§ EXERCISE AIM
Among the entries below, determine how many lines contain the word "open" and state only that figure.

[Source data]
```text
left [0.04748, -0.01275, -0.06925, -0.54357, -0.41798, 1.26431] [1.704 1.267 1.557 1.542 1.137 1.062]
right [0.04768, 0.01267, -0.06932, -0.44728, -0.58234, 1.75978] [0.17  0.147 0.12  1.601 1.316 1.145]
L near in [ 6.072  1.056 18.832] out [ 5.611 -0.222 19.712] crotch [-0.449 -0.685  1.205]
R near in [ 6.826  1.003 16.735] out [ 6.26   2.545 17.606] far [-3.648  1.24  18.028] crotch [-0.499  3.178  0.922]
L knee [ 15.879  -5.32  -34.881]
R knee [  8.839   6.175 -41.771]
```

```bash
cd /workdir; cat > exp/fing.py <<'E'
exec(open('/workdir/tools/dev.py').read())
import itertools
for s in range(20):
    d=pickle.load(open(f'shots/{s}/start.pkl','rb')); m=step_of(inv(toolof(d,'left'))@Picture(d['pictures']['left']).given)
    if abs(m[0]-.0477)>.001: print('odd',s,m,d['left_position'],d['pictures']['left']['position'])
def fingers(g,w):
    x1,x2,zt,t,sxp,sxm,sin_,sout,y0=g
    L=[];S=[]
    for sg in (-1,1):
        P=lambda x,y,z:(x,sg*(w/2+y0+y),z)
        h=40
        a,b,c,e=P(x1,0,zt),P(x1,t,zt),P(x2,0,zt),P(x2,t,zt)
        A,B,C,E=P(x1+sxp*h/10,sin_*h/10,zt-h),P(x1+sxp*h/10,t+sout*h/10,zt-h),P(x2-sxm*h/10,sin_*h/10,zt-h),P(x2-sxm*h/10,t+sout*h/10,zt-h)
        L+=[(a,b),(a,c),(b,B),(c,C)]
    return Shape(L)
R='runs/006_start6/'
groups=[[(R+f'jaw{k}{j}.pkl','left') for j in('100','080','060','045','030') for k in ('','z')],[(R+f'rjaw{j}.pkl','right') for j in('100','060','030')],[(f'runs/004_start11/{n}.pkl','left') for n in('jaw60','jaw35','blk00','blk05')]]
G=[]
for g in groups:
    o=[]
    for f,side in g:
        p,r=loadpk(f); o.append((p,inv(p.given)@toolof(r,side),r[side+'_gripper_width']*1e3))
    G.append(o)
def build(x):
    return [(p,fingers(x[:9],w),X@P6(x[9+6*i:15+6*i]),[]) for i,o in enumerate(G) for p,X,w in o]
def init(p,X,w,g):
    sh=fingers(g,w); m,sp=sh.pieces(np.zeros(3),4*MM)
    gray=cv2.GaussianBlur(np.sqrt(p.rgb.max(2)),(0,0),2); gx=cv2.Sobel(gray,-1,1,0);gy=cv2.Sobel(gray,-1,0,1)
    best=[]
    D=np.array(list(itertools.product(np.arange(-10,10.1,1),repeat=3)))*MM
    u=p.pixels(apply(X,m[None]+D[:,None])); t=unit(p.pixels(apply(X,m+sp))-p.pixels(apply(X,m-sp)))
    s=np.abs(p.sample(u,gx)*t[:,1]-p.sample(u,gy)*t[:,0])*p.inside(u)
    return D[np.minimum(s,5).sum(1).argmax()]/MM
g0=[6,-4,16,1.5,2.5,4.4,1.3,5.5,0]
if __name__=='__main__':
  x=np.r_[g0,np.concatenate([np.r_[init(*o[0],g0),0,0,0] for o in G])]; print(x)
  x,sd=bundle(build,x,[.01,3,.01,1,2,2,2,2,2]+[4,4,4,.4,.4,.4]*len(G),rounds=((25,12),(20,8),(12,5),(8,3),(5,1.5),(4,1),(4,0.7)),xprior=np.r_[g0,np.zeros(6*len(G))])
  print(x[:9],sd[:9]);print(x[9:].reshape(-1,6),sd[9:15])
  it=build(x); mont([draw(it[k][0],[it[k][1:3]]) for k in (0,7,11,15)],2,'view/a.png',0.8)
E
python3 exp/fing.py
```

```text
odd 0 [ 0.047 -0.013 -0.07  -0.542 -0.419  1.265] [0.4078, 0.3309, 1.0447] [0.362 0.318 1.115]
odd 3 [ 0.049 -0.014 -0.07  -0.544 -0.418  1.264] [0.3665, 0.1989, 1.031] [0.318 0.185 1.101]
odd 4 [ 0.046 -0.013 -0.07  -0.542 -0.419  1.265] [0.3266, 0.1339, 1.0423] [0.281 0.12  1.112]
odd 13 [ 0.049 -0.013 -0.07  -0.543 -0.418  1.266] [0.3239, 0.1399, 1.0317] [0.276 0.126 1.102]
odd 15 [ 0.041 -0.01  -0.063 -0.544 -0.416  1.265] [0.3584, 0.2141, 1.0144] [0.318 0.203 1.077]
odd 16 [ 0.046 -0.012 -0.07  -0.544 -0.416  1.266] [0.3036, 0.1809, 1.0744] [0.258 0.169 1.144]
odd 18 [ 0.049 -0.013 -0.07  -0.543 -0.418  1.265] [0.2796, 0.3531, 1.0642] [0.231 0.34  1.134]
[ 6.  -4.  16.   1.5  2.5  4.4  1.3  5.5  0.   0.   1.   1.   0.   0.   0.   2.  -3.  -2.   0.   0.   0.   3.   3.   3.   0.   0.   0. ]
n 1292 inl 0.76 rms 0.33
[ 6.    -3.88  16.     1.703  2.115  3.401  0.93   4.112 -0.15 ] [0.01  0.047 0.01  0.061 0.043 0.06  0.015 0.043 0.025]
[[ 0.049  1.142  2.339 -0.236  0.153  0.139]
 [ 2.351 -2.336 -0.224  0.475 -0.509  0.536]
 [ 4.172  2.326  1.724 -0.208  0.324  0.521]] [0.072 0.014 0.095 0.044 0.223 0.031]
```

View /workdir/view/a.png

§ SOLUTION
2